True, one might be able to pull off a fencing-like fighting style, but because a Jedi has other talents that he can call upon, it might not be the most advantageous. Indeed, Dooku's style is much like fencing with conservative parry-movements and ripostes. Yet, he must defend against opponents using a different technique, so he must expand basic fencing techniques to a larger offensive/defensive area.
Dooku's style was like fencing but not like it enough to do him any good. Where he a true fencer and the blade as cutty as they make it seem he should have been thrusting all over the place and killing a whole lot of Jedi. A lunge from a weapon like that would have been decisivly advantageous and most likely fight winning every time. Maul doesn't seem all that bright to me, but Jinn and Obi are almost worse. When he activated that silly lightstaff they should have stayed out of his (now considerably shorter)reach and stabbed the crap out of him. Deflecting with a two meter deathstick would have lost him a limb if his opponents had known what they where doing. That's just my two sense though, I've been wrong before.
So if I started at 2d6 and upgraded to 2d8, 2d10, and 2d12 with MA I, II, III and then get upgraded again with the Teras Kasi feat/talent combination, I would go up to 2d12+1d4? And were I to go up another step, the damage would increase again to be 2d12+2d4?
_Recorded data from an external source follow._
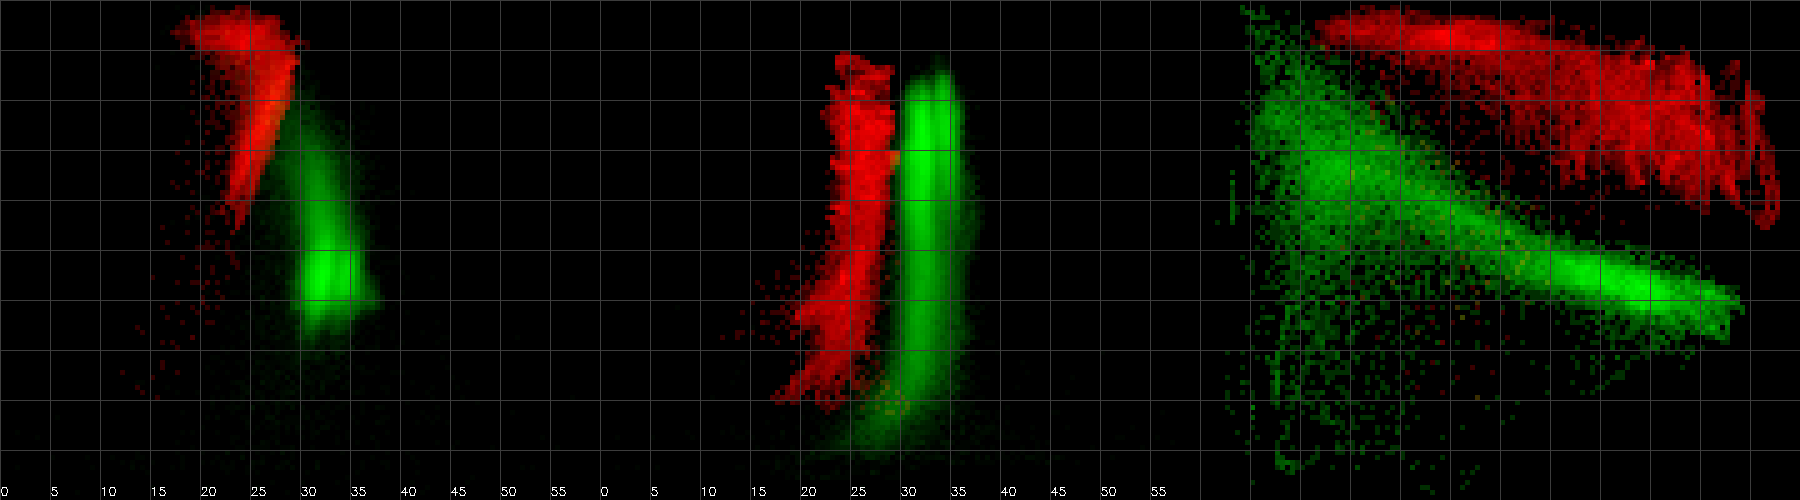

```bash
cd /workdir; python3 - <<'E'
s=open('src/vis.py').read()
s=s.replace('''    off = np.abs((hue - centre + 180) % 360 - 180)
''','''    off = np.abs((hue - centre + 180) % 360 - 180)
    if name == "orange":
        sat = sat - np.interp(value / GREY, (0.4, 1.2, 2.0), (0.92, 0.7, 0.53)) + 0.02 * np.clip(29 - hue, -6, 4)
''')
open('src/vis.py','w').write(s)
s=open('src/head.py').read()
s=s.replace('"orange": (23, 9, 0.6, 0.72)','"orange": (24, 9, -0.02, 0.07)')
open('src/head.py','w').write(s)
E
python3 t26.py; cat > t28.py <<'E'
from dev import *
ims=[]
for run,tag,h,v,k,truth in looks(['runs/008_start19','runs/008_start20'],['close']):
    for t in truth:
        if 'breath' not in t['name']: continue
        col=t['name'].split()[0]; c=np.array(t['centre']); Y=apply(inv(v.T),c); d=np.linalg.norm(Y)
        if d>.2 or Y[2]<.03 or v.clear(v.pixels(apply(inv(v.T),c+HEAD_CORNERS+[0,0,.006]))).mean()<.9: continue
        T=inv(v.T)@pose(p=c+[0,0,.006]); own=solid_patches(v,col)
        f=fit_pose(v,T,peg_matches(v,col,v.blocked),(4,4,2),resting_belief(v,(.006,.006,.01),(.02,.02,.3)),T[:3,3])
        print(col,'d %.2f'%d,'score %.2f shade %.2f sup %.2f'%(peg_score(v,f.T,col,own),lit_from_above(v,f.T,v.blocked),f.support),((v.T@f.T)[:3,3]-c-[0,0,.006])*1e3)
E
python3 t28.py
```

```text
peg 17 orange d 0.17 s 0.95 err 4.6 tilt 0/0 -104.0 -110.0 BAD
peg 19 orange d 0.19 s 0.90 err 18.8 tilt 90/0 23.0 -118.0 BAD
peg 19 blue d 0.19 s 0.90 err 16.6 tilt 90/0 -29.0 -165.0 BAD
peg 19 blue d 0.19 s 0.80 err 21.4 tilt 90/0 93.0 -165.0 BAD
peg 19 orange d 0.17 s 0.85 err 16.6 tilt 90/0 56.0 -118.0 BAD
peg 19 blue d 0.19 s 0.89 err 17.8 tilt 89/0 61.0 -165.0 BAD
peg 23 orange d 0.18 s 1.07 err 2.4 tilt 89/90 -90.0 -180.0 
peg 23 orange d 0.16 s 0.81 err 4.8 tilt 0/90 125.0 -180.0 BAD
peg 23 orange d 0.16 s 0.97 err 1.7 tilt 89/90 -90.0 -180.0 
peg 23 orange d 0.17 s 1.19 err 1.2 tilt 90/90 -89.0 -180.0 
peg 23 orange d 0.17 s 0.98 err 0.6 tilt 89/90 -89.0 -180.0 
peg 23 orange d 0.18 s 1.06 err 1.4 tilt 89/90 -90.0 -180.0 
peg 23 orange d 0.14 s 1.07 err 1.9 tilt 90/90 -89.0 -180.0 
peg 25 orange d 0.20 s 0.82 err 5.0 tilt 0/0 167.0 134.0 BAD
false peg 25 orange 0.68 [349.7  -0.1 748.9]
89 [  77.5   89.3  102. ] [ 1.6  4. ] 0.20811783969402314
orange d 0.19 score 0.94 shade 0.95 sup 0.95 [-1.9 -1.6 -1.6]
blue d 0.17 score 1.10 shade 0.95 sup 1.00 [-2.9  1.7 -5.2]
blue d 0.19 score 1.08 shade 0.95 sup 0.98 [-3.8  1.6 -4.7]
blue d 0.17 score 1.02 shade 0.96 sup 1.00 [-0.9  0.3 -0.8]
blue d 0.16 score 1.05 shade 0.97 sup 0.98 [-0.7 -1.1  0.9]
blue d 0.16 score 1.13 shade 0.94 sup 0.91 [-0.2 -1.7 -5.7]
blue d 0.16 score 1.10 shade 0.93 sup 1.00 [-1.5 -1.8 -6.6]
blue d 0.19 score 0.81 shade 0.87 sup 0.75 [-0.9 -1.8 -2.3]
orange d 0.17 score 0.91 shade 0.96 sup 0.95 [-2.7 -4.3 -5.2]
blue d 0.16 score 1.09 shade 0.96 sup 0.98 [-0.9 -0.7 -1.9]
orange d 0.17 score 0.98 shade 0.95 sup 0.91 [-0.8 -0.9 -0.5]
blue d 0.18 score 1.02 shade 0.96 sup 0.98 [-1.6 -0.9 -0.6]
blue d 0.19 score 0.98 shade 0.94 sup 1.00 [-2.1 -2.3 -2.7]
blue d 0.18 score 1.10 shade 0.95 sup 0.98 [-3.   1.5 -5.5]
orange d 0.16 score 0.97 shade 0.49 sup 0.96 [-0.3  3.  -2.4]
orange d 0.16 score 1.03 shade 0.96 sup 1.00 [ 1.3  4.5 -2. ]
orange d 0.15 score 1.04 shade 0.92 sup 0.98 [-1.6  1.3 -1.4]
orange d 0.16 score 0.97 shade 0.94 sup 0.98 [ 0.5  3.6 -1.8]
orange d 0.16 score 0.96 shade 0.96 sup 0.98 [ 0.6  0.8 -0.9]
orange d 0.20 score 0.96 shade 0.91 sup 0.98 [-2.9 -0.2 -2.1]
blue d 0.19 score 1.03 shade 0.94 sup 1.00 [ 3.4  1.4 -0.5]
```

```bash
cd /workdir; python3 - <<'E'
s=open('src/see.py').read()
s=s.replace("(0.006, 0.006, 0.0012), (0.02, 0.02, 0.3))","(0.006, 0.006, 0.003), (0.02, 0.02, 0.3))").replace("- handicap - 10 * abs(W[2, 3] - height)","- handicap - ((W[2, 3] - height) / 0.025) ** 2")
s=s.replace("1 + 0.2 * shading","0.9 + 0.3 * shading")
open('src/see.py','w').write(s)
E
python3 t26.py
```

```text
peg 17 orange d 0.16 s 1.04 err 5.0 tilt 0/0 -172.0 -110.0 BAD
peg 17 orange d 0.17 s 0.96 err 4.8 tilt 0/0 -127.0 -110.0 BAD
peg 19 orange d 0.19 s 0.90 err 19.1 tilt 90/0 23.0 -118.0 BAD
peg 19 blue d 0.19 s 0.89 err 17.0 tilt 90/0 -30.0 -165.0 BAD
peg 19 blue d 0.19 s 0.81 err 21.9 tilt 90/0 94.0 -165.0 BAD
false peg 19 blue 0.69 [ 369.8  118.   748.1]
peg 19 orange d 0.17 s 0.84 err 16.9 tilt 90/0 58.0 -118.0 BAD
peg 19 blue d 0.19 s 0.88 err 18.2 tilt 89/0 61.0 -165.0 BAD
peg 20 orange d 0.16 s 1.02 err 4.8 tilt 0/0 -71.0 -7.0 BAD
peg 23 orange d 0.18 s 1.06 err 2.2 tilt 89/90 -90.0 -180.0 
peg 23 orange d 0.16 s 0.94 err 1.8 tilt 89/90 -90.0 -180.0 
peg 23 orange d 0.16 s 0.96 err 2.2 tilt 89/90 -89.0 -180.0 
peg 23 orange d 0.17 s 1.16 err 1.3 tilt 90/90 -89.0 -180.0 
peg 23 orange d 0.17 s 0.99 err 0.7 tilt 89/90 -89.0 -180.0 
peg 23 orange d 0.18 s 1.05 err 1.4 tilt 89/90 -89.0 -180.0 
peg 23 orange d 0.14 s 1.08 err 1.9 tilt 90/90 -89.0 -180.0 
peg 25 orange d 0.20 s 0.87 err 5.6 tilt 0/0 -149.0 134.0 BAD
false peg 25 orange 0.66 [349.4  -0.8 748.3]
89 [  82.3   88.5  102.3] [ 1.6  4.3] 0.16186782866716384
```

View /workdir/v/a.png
If your medium your dmg starts at 2d4 regularly MA I its 2d6 and so on. Other than that your right on the credits.
I may be mistaken, but following the general trend of the house rules, what I think that means is that if the damage exceeds the threshold by less then ten you do go down the condition track, but if it exceeds it by ten or more, you go down the condition track and in addition you get a persistent condition that only surgery or the Force can fix
This. Sorry I didn't make that more clear.